Pollution: WA Federal Court Holds That PRP Is the “Functional Equivalent” to a “Suit”: Duty to defend triggered.

A Washington federal district court, applying Washington law, held that The Travelers Indemnity Company and Travelers Casualty & Surety Company, f/k/a The Aetna Casualty and Surety Company (collectively, “Travelers”) and other insurers breached their duty to defend King County for enforcement actions arising out of the environmental pollution of two Washington Superfund sites.  The court held that being named a “potentially responsible party” (“PRP”) by the United States Environmental Protection Agency (“EPA”) constitutes a “suit” under general liability policies and, therefore, the insurers had a duty to defend King County in the EPA proceedings.

King County was designated as a PRP by the EPA and as a “potentially liable party” (“PLP”) by the Washington Department of Ecology (“DOE”) for contamination of the Lower Duwamish Waterway Superfund site and the Harbor Island Superfund site.   In July 2013, King County tendered the claims to Travelers and its other insurers demanding that they defend King County against the enforcement actions.  The insurers denied coverage.  King County filed suit alleging that the insurers breached their duty to defend the claims and, in doing so, had acted in bad faith.  Both King County and Travelers moved for partial summary judgment regarding the duty to defend.  King County also moved on its bad faith claims against the insurers.

Under Washington law, “the duty to defend is ‘based on the potential for liability,’ and thus summary judgment on the issue may be granted in favor of the insured if there are any facts in the Complaint that ‘could conceivably impose liability upon the insured within the policy’s coverage.’”  According to the insurers, King County did not tender a “suit” that triggered their duty to defend.  King County disagreed and asserted that the claims were “conceivably” covered under the policies and therefore the insurers’ duty to defend was triggered.

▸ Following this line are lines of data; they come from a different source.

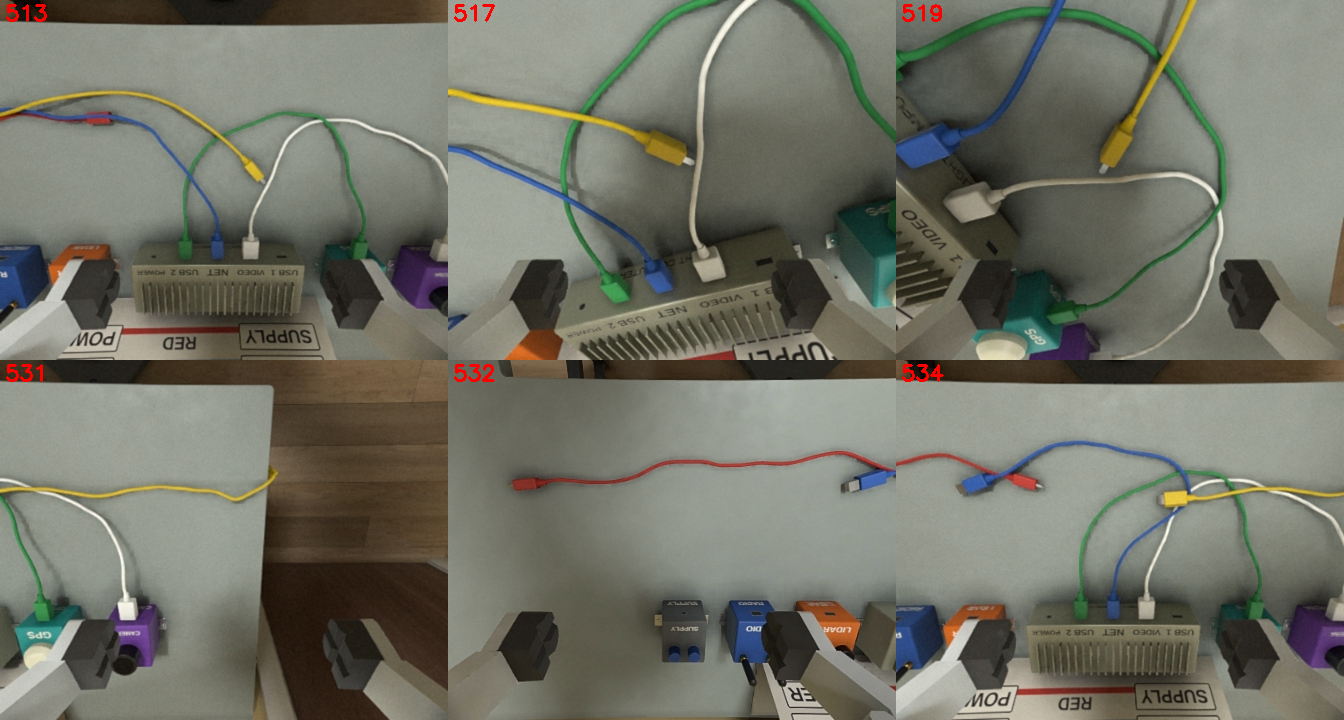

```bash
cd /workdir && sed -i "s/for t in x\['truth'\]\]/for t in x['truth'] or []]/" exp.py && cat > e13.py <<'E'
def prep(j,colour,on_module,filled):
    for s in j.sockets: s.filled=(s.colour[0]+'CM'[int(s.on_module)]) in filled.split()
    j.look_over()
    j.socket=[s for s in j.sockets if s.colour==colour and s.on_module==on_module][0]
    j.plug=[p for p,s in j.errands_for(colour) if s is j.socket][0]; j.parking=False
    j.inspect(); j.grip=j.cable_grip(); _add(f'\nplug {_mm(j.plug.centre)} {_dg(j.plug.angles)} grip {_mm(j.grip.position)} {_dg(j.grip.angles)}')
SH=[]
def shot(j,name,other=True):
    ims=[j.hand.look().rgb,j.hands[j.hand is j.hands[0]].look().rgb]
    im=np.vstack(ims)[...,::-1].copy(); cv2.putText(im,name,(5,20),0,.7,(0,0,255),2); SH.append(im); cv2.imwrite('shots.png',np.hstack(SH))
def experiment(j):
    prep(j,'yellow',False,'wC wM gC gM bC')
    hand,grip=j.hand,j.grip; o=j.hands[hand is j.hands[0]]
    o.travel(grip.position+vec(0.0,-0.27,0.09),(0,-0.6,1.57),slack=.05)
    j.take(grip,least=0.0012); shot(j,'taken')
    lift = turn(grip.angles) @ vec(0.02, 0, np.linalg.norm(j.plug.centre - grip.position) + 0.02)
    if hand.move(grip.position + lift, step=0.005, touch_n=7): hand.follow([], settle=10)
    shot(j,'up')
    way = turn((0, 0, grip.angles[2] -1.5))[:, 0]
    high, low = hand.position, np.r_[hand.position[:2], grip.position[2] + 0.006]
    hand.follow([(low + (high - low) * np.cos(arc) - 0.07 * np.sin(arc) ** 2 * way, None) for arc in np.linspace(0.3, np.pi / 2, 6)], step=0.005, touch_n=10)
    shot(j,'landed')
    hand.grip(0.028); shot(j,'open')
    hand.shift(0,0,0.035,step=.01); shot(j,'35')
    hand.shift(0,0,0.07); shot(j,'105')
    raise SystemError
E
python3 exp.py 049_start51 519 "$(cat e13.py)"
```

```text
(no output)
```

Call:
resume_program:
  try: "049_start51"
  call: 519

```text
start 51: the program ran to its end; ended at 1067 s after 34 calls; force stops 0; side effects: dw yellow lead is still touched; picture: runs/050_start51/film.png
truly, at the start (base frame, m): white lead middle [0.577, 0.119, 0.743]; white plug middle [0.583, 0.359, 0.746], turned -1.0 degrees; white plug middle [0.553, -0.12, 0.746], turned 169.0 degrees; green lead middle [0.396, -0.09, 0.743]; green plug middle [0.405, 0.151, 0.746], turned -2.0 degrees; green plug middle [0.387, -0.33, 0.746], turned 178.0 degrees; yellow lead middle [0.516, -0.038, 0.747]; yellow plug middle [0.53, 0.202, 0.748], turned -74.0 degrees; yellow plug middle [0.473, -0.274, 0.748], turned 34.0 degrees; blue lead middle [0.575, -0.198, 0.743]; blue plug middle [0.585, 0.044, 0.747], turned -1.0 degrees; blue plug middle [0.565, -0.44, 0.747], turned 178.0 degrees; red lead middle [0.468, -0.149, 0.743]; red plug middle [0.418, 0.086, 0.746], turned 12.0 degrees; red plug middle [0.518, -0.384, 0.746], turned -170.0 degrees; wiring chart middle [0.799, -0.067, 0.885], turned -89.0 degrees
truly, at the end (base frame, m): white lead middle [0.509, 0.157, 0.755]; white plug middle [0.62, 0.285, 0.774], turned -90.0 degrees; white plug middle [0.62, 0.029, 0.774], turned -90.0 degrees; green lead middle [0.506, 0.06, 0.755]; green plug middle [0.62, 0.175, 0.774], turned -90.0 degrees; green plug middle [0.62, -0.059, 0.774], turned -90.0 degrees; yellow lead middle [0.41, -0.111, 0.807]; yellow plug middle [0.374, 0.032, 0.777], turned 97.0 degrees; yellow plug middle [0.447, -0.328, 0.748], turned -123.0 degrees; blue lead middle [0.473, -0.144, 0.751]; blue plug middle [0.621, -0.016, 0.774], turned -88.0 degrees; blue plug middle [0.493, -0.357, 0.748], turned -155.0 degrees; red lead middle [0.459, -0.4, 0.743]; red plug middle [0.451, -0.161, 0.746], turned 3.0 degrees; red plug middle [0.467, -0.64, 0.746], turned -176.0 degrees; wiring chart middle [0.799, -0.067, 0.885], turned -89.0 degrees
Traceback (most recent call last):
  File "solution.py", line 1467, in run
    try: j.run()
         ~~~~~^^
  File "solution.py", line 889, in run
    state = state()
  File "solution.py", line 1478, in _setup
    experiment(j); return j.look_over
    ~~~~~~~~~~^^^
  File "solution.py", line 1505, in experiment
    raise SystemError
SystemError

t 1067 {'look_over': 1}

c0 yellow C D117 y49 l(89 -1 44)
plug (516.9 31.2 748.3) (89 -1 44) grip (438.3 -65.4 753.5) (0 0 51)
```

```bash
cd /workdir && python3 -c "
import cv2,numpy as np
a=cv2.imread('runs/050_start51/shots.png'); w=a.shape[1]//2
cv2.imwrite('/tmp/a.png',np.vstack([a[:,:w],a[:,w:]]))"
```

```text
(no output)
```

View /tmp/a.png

The Travelers’ policies provide, in relevant part, that Travelers will “[d]efend any suit against the Insured alleging such injury, sickness, disease or destruction and seeking damages on account thereof …” The term “suit” is not defined by the policies.   Under Washington law, the term “suit” is ambiguous in the environmental liability context and it may include administrative enforcement acts as long as the agency action is adversarial or coercive in nature.  The court held that the EPA and DOE initiated administrative proceedings were the “functional equivalent to a suit against King County.”  According to the court, both agencies demonstrated the adversarial nature of the claims by designating King County as a strictly-liable PRP and PLP and by actively demanding remedial action of King County:  “Certainly, it is conceivable from the face of the King County’s notice to Travelers and the attached agency correspondence that King County was facing ‘significant civil liability’ with possible ‘devastating financial consequences’ as it would in a typical lawsuit.”

Although the court held that the insurers breached their duty to defend, it found that King County did not meet its burden to demonstrate that the insurers’ denial of coverage was “unreasonable, frivolous, or unfounded.”   Thus, King County’s motion regarding bad faith was denied.   King County v. Travelers Indem. Co., NO. 2:14-cv-01957-BJR (W.D. Wash. Feb. 10, 2017).